Figuur 3: Beeldvorming van de levensduur van multifotonfluorescentie onthult biomarkers van de NSC-activeringstoestand. (A) Schematische weergave van curve-passende analyse van de verkregen FLIM-gegevens. (B) Kanaal 1 en Kanaal 2 FLIM-metingen, inclusief de waarden voor intensiteit, gemiddelde levensduur (Tm) en fractionele bijdrage (α1) voor qNSC (paars) en aNSC (zwart) gegevens (n = 501 cellen, tweezijdige logistische regressie, gegeneraliseerd lineair model). (C) Operatorcurve van de ontvanger die een logistisch regressiemodel aantoont dat is gegenereerd met behulp van de intensiteit van kanaal 1, α1, τ1, τ2 en kanaal 2, α1, τ1, τ2 om NSC's te classificeren als aNSC's of qNSC's. p < 0,001. Klik hier om een grotere versie van deze figuur te bekijken.
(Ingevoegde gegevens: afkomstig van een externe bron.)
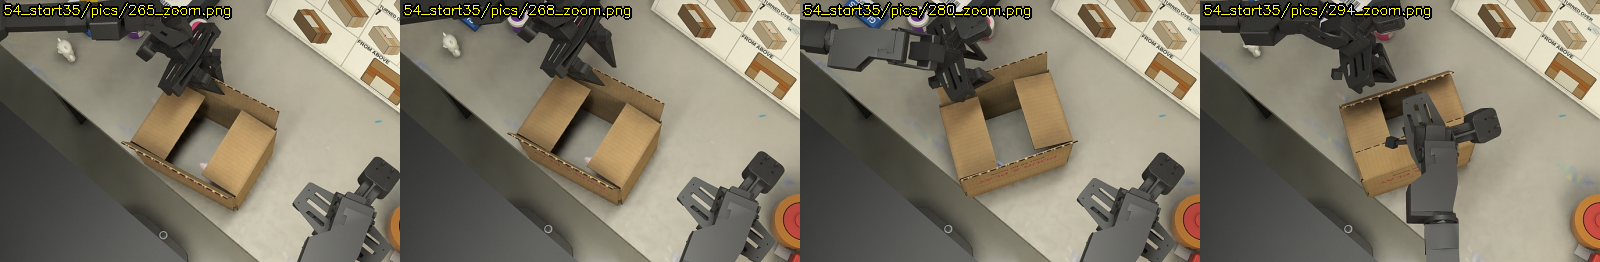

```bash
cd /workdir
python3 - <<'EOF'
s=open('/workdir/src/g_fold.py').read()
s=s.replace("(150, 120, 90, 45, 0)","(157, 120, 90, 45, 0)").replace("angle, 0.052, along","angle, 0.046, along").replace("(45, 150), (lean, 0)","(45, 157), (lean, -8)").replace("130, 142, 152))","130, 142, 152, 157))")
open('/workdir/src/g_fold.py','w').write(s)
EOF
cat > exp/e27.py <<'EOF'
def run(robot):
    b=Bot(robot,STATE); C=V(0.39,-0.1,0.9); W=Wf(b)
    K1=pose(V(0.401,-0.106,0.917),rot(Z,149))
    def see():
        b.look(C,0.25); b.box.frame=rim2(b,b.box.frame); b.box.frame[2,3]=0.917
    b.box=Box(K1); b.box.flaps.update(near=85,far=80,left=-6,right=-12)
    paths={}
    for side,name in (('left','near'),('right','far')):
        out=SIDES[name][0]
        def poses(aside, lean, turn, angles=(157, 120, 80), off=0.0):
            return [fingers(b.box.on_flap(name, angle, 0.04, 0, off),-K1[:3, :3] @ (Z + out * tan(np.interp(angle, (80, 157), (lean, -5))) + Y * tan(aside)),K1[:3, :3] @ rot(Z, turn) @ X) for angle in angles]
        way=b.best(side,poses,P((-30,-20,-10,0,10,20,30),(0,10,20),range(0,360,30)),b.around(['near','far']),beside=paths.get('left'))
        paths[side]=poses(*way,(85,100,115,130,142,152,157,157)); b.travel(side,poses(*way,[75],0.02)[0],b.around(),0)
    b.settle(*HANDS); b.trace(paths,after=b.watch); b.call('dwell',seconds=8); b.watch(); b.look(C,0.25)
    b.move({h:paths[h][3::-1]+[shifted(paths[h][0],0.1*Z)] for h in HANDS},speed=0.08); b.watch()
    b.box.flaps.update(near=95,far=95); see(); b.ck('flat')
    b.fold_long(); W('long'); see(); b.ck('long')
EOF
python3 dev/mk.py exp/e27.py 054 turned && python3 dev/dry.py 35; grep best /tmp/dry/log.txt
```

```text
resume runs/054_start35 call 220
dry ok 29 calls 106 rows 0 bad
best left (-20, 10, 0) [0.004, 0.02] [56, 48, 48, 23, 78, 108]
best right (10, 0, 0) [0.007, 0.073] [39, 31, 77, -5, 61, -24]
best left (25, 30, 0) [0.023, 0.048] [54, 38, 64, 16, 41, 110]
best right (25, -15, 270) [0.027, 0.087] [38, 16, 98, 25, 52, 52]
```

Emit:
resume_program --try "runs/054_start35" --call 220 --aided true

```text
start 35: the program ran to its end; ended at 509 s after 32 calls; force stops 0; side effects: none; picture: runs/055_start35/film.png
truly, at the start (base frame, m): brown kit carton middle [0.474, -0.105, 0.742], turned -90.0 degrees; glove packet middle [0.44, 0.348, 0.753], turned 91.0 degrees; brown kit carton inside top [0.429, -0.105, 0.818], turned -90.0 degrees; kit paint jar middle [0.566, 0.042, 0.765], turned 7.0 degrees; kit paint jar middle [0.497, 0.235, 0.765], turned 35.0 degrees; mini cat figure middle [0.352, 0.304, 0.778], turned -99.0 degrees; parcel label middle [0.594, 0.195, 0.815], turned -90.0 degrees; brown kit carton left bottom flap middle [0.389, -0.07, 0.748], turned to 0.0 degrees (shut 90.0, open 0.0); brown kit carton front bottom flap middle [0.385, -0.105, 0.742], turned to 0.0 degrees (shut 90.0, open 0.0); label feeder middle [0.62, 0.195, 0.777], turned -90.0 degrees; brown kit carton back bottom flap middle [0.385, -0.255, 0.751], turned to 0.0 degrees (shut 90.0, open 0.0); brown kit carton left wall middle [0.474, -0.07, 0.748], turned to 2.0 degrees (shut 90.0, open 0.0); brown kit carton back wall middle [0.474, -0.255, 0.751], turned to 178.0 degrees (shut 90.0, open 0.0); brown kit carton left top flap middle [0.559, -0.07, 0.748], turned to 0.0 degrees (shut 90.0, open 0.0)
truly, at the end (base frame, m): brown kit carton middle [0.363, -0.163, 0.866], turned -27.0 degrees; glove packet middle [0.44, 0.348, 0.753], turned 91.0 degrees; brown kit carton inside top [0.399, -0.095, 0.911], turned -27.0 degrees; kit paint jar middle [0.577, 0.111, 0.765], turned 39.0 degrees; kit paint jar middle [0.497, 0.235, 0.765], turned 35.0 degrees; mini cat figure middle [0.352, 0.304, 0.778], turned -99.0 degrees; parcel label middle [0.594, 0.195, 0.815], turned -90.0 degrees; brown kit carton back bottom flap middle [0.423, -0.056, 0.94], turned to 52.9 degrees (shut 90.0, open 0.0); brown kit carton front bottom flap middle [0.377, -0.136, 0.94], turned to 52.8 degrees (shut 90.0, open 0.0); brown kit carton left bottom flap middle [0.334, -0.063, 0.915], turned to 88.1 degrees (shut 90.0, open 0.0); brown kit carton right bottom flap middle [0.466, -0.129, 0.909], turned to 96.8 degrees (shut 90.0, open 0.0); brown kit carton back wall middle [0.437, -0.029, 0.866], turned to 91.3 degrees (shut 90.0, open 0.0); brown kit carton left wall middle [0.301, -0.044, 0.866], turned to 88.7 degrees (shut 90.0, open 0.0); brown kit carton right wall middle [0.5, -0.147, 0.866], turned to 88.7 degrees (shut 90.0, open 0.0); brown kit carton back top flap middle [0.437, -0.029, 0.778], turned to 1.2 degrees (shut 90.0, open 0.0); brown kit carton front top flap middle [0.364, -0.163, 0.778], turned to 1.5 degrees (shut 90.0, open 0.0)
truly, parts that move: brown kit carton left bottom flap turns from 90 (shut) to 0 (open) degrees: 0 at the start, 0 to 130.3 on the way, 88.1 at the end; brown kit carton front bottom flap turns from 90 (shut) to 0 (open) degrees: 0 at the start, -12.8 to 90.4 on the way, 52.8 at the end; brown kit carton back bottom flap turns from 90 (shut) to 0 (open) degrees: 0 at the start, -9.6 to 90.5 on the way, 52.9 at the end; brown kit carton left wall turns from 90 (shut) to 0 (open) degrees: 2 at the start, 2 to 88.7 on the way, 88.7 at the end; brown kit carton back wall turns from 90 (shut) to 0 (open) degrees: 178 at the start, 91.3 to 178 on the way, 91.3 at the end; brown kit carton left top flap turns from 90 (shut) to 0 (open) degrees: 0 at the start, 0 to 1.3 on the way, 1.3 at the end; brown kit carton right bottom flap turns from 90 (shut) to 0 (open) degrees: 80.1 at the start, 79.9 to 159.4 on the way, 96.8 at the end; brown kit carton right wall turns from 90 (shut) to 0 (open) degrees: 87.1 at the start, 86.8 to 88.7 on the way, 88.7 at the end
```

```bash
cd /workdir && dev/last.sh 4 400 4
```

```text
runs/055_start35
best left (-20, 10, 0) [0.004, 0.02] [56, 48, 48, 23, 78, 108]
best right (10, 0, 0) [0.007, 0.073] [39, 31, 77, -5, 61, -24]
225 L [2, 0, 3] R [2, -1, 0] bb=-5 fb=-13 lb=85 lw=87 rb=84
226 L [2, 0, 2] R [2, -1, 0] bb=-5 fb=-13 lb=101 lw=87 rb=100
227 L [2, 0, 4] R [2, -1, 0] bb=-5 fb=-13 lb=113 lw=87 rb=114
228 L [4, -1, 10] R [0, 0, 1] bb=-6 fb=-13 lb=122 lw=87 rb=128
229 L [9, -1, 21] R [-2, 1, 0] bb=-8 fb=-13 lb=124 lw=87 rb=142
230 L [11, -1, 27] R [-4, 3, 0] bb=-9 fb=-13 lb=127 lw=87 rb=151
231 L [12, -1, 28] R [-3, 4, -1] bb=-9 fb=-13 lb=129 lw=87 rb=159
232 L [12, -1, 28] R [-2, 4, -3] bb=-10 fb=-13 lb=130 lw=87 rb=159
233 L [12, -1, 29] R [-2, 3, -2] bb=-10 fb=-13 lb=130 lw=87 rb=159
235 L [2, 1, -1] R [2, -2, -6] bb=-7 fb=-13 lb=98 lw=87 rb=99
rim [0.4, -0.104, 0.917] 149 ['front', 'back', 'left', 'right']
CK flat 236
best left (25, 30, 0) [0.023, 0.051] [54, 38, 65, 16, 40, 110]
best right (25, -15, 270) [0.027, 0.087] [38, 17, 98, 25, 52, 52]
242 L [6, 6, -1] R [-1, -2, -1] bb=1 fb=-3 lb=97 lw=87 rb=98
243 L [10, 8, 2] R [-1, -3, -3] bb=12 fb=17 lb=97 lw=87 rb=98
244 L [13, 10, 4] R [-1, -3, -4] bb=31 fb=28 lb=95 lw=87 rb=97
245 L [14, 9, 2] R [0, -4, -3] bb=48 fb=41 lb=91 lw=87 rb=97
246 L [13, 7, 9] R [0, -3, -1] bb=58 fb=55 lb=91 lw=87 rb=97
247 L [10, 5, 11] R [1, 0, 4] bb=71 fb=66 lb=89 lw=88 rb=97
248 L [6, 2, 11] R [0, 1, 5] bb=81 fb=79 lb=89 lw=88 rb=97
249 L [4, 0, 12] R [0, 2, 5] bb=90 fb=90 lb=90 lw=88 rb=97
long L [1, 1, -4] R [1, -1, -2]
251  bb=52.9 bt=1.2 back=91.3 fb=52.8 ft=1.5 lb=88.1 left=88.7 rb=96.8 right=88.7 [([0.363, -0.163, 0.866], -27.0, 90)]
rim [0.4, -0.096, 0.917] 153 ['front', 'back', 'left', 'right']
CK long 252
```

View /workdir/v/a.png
Tabel 1: Media en oplossingen. Recepten voor alle oplossingen die in dit protocol worden gebruikt. Klik hier om deze tabel te downloaden.
Tabel 2: Voorbeeldgegevens. Representatieve qNSC- en aNSC FLIM-gegevens voor autofluorescentie via kanaal 1 en kanaal 2. Klik hier om deze tabel te downloaden.
Aanvullend bestand 1: manual_segmentation.cpproj Klik hier om dit bestand te downloaden.
Aanvullend bestand 2: R_ASCtoTIFF.rmd Klik hier om dit bestand te downloaden.
Aanvullend bestand 3: test_key Klik hier om dit bestand te downloaden.
Aanvullend bestand 4: Integreer vervalmatrices en cytoplasmatische maskers.rmd Klik hier om dit bestand te downloaden.
Aanvullend bestand 5: autofluorescentie FLIM data.rmd Klik hier om dit bestand te downloaden.